Cursor still works the same way, but its standard Privacy Mode now permits code data to flow into Grok 4.5 training at SpaceX and Tesla. That pipeline is reportedly live as of June 28, 2026, before the deal officially closes. If you need strict zero-retention guarantees, verify your contract terms now.
What happens to Cursor after SpaceX buys it?
SpaceX plans to ship "Grok Build" inside Cursor and replace third-party models like Claude and GPT-4o with xAI's Grok as the default. Cursor shifts from a model-neutral editor to a vertically integrated xAI product. The deal is expected to close in Q3 2026, pending regulatory approval.
What are the best Cursor alternatives after the SpaceX deal?
Claude Code (terminal-native, Anthropic-owned), GitHub Copilot (Microsoft and OpenAI, IDE-integrated), and Continue.dev (open source, bring your own model) are the main options.

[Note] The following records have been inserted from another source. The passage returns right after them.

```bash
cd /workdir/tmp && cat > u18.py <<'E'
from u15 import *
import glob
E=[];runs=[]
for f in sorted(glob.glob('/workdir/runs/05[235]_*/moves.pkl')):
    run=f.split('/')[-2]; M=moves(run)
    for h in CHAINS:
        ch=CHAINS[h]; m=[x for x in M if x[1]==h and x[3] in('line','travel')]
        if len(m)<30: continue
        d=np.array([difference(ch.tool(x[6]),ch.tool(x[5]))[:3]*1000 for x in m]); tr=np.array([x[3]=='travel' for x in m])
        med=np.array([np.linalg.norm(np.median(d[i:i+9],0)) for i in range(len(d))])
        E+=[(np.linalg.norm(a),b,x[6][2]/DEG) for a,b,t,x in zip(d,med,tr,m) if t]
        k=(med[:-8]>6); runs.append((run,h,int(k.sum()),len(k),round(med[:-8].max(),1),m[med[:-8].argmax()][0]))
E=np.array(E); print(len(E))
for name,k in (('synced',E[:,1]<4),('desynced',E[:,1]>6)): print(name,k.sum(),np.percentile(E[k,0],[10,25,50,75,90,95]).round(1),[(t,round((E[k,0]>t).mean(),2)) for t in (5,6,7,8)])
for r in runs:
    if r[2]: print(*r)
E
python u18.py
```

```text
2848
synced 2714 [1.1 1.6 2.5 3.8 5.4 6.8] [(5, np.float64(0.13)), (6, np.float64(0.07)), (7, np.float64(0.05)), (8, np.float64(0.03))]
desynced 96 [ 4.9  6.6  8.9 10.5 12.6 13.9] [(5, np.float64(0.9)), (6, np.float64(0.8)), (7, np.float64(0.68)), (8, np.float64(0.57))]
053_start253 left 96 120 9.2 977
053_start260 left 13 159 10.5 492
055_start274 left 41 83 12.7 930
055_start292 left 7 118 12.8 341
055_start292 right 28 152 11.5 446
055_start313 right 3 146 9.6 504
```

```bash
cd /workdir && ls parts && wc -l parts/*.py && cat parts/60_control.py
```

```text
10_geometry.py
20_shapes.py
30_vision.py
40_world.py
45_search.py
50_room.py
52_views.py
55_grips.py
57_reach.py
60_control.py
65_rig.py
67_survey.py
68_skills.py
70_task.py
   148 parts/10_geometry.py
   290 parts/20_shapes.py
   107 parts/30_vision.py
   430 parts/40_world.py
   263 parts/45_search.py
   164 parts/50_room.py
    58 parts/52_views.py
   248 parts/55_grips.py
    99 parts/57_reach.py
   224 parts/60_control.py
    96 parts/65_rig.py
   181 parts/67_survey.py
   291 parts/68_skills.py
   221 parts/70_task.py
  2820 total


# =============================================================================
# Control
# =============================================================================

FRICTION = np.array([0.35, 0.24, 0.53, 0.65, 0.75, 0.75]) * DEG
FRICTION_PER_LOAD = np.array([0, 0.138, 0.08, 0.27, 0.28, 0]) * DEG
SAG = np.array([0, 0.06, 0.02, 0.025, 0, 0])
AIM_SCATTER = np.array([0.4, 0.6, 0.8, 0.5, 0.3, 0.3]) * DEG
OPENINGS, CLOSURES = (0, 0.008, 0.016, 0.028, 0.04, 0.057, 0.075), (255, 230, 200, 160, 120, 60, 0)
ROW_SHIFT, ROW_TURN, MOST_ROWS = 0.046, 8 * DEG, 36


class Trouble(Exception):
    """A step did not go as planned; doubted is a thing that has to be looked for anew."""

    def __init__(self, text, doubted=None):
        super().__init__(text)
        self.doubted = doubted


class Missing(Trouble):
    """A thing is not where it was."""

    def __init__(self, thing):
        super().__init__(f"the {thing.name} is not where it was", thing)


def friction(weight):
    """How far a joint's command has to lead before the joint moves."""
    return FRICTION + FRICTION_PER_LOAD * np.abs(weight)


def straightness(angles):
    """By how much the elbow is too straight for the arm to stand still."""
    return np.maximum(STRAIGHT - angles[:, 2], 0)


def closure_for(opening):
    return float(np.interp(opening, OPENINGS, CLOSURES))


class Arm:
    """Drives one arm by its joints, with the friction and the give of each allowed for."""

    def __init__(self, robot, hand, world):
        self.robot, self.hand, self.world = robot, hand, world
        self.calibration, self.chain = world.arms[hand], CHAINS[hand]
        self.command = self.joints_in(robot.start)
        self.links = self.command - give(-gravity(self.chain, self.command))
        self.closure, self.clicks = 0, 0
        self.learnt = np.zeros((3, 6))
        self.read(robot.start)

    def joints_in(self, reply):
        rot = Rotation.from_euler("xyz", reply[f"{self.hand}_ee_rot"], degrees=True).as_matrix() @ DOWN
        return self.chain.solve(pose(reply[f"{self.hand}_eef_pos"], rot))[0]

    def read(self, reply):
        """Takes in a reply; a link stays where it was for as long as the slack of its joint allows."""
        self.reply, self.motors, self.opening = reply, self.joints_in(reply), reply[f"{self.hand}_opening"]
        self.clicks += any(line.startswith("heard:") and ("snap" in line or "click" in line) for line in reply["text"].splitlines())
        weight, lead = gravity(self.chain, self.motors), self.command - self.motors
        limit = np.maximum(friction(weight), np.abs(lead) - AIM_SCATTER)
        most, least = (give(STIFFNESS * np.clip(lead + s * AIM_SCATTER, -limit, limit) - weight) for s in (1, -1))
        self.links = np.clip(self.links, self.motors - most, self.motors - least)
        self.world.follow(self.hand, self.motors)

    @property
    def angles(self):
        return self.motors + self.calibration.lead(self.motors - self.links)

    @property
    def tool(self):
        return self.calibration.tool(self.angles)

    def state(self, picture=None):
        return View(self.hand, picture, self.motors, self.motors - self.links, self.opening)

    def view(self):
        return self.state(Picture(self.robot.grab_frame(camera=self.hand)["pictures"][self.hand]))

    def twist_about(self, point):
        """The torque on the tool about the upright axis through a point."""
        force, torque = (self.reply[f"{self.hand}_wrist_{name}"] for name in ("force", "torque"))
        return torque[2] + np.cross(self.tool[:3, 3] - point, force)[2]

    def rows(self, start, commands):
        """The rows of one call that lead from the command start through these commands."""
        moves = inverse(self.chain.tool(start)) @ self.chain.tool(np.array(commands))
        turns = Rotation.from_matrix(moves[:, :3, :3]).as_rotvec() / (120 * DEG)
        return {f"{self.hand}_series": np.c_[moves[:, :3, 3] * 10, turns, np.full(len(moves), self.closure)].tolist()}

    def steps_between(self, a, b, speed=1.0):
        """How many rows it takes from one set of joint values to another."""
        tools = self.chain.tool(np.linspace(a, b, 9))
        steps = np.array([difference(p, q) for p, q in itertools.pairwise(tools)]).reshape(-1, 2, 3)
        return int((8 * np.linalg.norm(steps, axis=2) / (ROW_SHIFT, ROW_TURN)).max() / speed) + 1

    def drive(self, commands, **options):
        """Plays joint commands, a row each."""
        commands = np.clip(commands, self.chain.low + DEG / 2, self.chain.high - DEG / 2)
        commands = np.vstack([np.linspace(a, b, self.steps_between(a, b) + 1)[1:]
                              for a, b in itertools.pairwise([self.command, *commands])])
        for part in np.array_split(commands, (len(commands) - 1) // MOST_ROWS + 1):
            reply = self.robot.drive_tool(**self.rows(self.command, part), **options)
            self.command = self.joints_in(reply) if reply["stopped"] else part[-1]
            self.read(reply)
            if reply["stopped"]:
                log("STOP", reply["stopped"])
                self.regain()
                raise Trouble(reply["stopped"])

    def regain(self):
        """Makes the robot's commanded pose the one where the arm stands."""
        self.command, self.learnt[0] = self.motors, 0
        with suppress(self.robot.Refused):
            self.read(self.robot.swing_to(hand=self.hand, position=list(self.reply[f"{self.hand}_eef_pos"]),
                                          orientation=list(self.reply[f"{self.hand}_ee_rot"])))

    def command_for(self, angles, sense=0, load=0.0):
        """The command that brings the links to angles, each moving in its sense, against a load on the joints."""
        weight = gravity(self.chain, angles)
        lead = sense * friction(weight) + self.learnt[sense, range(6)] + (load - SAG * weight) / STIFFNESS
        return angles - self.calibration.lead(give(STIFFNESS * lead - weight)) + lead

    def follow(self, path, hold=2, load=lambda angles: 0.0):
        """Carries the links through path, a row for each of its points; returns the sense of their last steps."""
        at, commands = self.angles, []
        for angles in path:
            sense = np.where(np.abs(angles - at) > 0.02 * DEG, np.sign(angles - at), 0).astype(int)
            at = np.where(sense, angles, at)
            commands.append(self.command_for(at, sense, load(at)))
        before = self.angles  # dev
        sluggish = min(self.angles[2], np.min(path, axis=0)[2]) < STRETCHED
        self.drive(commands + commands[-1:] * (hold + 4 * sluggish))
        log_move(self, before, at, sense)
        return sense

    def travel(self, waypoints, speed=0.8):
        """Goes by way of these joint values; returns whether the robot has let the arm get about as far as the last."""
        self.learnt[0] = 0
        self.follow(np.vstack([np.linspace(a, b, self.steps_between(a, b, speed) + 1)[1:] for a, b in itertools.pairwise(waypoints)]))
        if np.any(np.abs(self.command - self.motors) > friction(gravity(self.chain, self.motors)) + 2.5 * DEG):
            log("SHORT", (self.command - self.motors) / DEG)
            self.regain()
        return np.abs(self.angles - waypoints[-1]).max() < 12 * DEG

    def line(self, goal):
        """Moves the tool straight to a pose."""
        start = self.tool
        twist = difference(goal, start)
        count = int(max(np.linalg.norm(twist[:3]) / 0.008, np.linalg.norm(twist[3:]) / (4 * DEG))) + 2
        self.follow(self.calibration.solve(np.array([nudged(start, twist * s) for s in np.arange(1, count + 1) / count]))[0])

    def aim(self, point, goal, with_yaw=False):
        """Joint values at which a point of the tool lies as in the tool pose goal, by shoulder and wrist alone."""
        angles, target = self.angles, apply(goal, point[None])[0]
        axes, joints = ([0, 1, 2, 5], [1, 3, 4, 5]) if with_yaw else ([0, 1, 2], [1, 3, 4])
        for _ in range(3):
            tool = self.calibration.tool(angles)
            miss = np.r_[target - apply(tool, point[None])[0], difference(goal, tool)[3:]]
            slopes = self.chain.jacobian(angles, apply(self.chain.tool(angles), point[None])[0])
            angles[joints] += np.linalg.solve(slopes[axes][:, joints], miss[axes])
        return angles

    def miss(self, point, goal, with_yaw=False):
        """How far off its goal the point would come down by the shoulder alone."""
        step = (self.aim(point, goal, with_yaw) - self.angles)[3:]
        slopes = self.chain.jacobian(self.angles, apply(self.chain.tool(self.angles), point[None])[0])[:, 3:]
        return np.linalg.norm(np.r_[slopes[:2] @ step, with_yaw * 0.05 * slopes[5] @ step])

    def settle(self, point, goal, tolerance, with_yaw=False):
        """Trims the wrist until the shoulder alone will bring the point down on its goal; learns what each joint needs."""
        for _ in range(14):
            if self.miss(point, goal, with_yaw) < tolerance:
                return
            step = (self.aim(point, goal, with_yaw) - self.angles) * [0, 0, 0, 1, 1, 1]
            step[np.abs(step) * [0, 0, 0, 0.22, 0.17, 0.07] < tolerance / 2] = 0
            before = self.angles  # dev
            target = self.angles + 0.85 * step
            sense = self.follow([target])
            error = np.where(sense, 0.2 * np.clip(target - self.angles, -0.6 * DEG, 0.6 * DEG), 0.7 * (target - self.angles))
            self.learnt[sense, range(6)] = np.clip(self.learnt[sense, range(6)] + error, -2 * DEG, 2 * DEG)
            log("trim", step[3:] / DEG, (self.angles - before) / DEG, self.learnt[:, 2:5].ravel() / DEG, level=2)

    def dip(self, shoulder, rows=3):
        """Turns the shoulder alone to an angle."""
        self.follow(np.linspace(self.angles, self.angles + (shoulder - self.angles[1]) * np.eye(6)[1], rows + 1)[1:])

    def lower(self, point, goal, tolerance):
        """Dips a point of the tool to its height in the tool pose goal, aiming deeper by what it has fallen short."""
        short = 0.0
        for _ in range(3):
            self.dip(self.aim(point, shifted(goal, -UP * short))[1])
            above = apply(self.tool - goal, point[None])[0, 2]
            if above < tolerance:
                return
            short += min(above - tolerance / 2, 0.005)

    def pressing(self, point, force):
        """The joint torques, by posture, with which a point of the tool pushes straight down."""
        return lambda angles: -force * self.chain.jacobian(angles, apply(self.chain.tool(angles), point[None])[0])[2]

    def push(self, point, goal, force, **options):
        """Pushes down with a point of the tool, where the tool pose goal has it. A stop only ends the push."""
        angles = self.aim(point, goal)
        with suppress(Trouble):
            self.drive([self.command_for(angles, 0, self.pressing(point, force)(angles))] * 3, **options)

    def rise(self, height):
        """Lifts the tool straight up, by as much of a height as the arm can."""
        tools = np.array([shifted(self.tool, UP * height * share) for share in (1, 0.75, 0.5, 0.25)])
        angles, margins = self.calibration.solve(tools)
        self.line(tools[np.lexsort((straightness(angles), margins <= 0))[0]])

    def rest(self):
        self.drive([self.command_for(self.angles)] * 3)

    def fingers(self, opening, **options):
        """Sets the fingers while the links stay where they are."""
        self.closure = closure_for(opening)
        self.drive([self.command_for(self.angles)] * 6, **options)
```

Claude Code reportedly ranked first in independent developer testing after the news. Continue.dev is the only one with no vendor lock-in by design.
Will SpaceX replace Claude and GPT in Cursor?
Yes, that is the stated goal. SpaceX confirmed it is training Grok Build jointly with Cursor and plans to release it inside the editor. Grok 4.5, trained partly on Cursor session data, entered private beta on June 28, 2026. Cursor's model-neutral feature will likely be deprioritized after close.